Chick flicks would take the place of porno, football, boxing, soccer.
They’d tear out centerfolds and remove pinups from each locker.
No lap dances or girls on poles or writhing bumps or grinds.
They’d all be in university, developing their minds.

Better that they’re burqa’d, locked up in a cage
or on the floor, weeping, as we express our rage.
We men need our whipping posts and women serve so well.
It’s a little bit of heaven to put them through such hell.

You men who speak for women’s rights? You’re all a bunch of queers.
It would be much better if you’d stick up for your peers.
Go away to boot camp to learn to be a man—
to pillage, plunder, murder and rape women (if you can.)

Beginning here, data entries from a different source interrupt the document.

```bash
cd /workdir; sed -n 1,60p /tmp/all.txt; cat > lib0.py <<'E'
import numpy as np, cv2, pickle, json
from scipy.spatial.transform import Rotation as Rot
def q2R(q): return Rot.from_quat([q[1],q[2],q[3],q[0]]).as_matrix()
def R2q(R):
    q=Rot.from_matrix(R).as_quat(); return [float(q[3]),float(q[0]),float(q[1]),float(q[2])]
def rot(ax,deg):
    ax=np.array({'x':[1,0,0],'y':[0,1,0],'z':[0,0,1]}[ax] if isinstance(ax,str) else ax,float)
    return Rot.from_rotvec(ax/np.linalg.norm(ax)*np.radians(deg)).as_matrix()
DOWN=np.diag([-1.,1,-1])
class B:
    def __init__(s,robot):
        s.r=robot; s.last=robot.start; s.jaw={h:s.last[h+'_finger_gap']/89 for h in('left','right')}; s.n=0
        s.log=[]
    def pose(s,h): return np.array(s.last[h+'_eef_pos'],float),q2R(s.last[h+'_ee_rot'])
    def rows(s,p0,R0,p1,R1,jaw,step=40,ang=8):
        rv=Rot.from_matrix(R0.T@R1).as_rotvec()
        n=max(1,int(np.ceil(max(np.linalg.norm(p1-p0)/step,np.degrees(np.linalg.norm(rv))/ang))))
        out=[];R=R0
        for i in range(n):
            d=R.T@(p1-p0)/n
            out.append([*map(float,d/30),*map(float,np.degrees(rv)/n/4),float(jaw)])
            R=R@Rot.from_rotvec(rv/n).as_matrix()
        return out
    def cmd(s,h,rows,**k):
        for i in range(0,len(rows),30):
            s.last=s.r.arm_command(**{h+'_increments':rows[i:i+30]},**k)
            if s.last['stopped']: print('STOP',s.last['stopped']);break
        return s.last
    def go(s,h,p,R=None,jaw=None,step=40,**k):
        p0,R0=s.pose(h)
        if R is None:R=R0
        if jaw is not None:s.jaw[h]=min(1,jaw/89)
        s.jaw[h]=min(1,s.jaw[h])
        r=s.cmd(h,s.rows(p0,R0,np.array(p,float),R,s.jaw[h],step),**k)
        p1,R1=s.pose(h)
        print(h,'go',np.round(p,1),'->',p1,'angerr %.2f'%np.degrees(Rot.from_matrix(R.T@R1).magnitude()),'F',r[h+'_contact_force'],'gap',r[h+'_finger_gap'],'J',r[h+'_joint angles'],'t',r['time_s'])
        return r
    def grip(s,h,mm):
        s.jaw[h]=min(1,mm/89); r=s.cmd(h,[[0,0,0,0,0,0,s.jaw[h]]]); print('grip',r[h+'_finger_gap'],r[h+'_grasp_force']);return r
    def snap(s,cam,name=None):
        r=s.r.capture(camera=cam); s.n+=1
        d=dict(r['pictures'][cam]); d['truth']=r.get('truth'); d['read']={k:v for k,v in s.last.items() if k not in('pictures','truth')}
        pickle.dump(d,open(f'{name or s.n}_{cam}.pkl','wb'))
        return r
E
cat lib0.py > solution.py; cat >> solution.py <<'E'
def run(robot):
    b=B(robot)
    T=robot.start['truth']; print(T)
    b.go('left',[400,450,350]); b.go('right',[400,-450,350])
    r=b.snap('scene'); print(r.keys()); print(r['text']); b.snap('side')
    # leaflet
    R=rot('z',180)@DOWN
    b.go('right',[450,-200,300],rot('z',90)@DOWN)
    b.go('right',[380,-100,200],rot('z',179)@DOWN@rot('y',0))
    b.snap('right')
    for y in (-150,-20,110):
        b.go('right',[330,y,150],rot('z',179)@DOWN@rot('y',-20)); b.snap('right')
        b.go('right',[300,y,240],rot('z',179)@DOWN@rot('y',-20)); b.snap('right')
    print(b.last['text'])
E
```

These women with their placards are certainly excessive.
Their lobbying for equal pay is getting most obsessive.
The Bible says the man is boss and woman merely chattel.
Like other livestock meant to serve—like horses, sheep or cattle.

Best off if we could brand them and keep them in a pen
and when an urge needs satiating, go and let them in
to cook and scrub, tend children, and iron in each crease.
Then sell them off when they grow old and lazy and obese!

This world has gone all crazy with its call for women’s rights,
which causes men to beat their wives and get in barroom fights.
International warfare, terrorist actions and their likes
are all the fault of women—those ball-breakers and dykes.

Everything was better before this women’s lib,
when women alternated between kitchen and the crib.
If females took their proper place, shrouded to the eyes,
The world could be as God intended—a haven for the guys!